The researchers noted that their data came from a commercial health plan in Michigan, so the study findings may not be generalizable to other states or plans such as Medicaid, Medicare or ACA Marketplace plans. Also, the study did not account for women who lost their health insurance during the pandemic.
Covariates such as income, race/ethnicity and language spoken also were not available, prompting the use of zip codes as proxies as well. Moreover, the data only describe the use of preventive health services through December 2020, meaning there may be additional variations in reporting.
“The next step is to look to other data sources, like survey data, to identify which patients are most behind on screening and to better understand what barriers exist to them accessing it,” Becker said. “And in the longer term, it will be important to track outcomes like cancer diagnoses and unintended pregnancies to see what happens and if they change as a result of the pandemic.”
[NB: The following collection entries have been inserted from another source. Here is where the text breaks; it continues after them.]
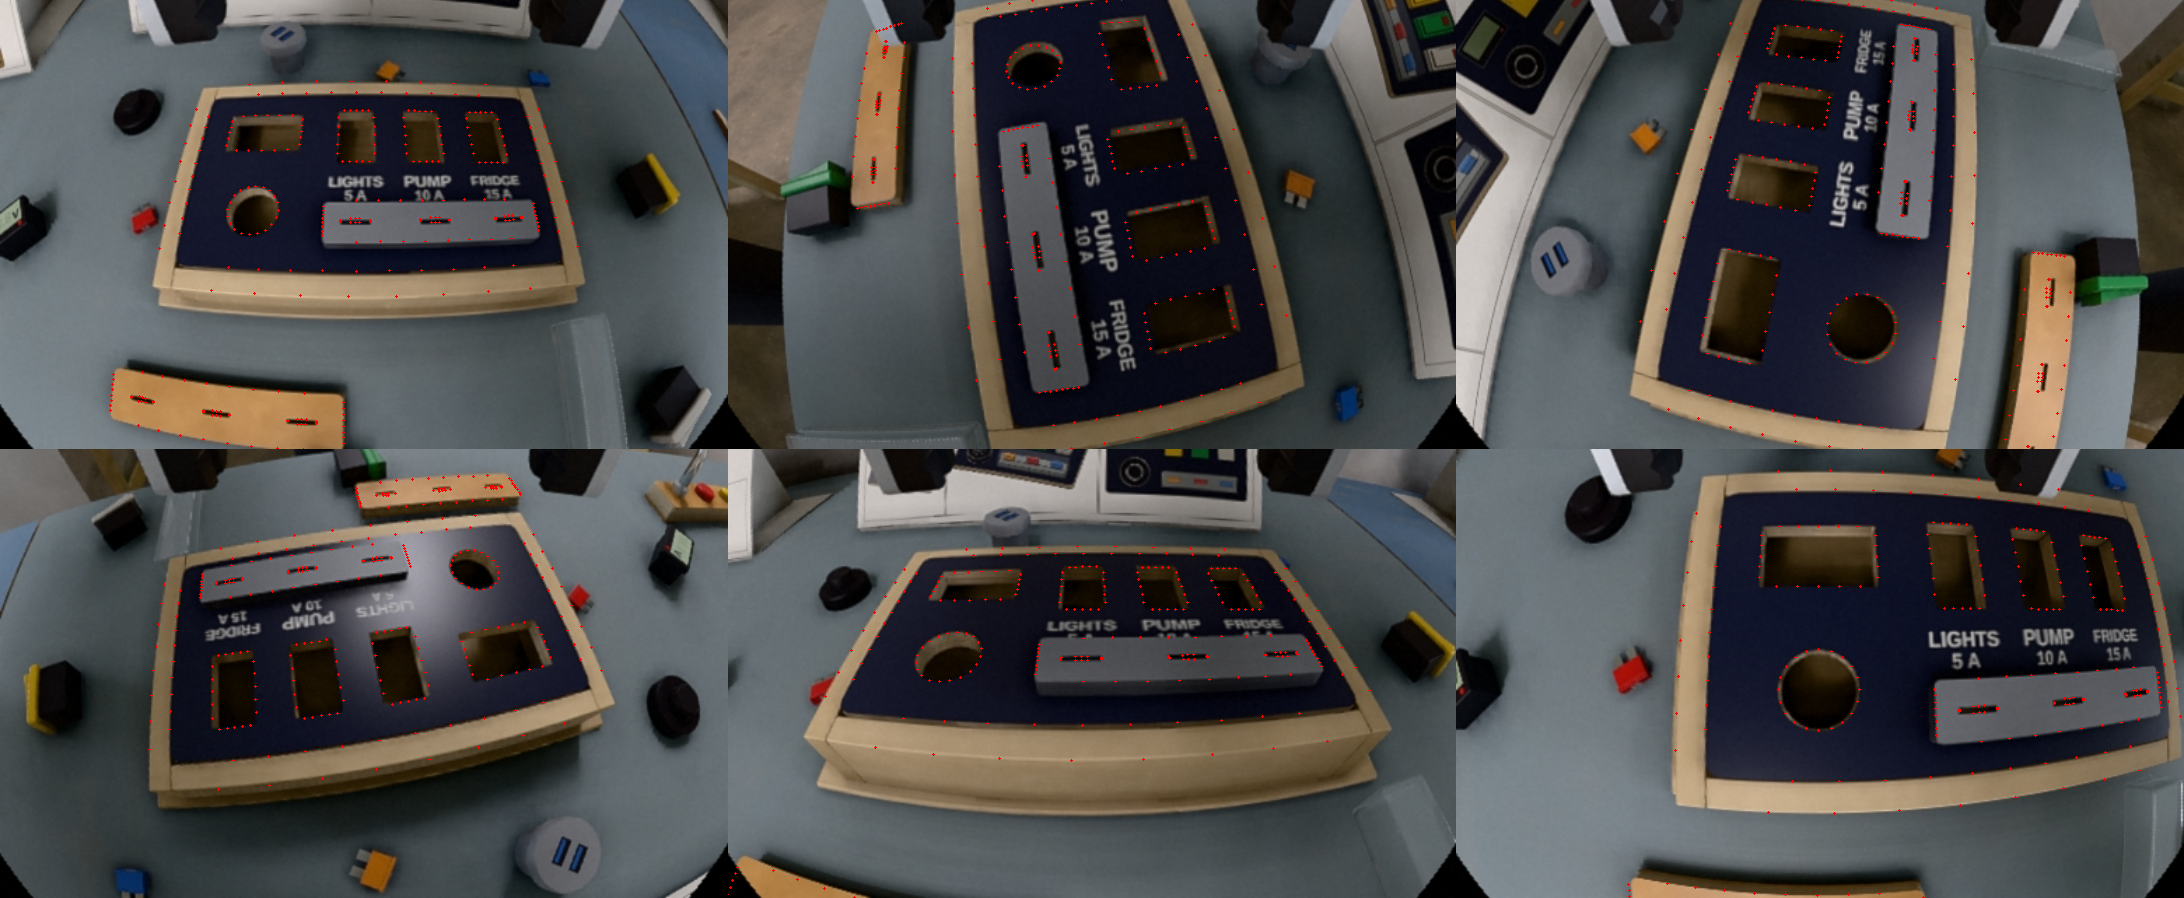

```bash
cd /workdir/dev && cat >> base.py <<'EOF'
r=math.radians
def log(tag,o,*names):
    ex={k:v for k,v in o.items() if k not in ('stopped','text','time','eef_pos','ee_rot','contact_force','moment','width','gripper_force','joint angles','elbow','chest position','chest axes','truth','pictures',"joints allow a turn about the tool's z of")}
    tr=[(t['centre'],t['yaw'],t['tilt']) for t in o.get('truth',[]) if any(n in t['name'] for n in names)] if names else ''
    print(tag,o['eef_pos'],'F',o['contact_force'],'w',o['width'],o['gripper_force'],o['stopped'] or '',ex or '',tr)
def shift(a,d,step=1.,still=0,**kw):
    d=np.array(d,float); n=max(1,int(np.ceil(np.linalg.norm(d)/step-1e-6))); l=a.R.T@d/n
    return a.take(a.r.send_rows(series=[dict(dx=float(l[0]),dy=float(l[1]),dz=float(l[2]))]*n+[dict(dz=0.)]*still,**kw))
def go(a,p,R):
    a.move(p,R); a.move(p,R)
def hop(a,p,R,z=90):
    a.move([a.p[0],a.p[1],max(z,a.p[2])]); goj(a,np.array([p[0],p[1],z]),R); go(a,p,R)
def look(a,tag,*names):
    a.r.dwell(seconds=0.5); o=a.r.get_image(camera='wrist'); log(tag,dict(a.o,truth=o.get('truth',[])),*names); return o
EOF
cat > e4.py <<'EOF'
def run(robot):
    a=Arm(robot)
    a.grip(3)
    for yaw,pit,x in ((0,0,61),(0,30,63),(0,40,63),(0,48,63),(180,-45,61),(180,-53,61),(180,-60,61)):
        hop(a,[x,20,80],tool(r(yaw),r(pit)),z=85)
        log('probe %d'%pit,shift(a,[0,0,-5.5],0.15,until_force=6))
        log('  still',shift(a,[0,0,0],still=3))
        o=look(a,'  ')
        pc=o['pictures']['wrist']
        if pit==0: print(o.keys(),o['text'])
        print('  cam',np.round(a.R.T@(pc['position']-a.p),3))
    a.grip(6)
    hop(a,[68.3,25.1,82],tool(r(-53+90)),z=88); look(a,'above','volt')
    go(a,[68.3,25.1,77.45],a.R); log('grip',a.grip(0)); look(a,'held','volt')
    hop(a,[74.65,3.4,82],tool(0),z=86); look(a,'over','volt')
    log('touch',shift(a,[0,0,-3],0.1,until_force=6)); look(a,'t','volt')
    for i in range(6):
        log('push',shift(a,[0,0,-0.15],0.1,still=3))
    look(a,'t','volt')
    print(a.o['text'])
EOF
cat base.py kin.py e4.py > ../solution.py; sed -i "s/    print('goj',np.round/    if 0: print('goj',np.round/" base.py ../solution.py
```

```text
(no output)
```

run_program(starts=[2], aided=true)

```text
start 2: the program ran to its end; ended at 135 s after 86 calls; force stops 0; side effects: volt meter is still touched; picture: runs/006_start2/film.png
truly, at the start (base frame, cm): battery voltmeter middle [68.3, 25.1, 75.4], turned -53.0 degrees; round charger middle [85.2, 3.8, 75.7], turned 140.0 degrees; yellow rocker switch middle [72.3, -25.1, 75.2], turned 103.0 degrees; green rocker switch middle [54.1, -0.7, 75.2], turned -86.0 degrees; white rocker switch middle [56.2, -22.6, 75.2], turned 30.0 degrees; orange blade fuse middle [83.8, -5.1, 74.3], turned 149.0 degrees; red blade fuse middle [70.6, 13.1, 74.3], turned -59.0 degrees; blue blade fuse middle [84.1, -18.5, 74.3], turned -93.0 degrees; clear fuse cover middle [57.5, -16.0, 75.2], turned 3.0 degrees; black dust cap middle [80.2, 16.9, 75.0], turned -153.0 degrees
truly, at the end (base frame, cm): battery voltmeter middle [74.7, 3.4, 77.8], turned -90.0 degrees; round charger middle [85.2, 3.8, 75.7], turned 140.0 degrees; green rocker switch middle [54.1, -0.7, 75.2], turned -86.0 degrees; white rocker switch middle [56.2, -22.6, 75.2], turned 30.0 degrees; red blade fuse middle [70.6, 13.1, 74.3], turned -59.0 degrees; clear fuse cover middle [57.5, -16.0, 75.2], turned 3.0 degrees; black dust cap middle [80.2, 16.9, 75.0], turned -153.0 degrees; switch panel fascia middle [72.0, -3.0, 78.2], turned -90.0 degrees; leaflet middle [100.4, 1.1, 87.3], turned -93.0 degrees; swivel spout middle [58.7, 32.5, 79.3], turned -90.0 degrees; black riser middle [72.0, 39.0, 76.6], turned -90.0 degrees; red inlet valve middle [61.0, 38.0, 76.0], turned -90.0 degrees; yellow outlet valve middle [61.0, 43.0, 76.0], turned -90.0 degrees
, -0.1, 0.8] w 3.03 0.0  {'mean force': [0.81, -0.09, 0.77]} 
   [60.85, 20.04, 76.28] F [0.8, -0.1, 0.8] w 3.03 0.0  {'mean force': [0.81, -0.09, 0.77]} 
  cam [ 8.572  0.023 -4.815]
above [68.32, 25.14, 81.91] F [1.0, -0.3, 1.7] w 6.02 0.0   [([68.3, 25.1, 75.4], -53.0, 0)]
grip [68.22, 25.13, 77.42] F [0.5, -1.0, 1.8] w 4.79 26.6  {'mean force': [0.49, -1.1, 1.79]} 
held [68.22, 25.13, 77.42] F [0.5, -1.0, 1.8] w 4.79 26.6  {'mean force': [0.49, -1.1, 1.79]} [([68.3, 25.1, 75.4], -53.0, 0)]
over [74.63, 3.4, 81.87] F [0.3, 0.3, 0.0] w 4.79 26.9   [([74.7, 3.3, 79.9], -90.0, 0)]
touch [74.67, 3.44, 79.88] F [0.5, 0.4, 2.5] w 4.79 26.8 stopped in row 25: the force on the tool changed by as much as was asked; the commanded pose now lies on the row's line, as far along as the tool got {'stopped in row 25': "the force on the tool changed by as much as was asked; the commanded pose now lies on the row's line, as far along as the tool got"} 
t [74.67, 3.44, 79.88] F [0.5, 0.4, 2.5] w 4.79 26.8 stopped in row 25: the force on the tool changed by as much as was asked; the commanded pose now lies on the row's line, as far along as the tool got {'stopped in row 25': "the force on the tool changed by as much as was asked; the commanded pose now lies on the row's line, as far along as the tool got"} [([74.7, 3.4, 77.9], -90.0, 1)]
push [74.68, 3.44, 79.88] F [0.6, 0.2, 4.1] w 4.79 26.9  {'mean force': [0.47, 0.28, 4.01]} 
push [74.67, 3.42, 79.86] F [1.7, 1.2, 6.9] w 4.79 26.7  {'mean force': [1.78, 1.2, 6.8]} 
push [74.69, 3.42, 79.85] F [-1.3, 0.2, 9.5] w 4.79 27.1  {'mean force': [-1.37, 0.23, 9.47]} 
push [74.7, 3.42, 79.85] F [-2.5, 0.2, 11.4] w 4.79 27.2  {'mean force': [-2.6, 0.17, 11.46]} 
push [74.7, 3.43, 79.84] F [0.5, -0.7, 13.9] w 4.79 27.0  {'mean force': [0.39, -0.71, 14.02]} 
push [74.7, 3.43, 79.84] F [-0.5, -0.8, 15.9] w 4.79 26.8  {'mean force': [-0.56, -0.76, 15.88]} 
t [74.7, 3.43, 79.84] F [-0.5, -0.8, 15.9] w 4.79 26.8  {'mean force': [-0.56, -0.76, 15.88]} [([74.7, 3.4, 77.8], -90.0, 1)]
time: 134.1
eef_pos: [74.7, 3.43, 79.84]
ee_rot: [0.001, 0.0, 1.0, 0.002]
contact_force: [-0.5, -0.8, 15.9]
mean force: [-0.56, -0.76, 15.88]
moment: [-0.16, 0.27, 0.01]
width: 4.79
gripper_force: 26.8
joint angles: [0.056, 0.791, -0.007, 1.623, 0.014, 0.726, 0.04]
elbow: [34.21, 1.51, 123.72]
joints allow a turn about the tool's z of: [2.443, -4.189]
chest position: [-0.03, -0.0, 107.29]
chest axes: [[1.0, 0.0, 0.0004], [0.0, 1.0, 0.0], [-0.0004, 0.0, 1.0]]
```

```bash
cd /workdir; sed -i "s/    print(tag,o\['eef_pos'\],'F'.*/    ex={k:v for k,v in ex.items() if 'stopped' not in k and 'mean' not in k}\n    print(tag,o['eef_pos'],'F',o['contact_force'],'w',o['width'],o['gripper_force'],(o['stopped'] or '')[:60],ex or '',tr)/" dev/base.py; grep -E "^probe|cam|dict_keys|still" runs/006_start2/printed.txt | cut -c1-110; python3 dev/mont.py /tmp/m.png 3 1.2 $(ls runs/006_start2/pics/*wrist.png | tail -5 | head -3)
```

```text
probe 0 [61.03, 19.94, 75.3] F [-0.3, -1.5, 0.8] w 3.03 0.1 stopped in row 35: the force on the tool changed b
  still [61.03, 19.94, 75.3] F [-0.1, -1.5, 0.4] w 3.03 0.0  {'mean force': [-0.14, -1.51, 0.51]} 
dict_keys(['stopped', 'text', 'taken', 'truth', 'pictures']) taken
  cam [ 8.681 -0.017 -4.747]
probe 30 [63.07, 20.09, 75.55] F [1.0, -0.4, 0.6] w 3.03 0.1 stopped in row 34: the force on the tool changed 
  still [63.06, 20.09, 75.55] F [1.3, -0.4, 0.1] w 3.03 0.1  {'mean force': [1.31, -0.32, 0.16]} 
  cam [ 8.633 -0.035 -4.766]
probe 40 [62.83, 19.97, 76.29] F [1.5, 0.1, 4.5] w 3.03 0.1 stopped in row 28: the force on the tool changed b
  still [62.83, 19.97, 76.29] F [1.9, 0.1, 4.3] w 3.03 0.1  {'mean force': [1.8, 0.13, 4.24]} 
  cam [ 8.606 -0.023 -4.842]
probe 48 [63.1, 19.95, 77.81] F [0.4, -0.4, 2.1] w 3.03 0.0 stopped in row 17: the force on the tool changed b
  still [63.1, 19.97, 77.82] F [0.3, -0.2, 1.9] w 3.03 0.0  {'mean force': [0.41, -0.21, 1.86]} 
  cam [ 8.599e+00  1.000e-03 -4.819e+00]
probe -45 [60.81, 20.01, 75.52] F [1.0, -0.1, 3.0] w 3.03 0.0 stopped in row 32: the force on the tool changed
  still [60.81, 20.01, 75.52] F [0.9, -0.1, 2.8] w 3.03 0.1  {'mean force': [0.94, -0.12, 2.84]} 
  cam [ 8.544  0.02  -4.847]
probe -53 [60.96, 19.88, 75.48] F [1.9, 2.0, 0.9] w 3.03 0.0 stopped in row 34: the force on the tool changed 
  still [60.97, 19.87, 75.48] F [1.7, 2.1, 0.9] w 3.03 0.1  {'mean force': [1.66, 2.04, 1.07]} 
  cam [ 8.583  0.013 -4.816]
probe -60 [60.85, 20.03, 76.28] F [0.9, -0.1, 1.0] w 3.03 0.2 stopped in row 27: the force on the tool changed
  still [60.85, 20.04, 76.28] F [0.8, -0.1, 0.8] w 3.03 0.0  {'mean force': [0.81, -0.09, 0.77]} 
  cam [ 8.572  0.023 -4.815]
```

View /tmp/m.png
Becker advised health care providers and systems to identify patients who are not just a little behind on routine screenings but very behind and who would therefore benefit the most from receiving them.
“But realistically, this will be a hard thing for lots of systems to do, both because there are data limitations that can make it difficult to identify these patients and because some providers and health care systems lack the resources or manpower to devote staff to these efforts,” she said.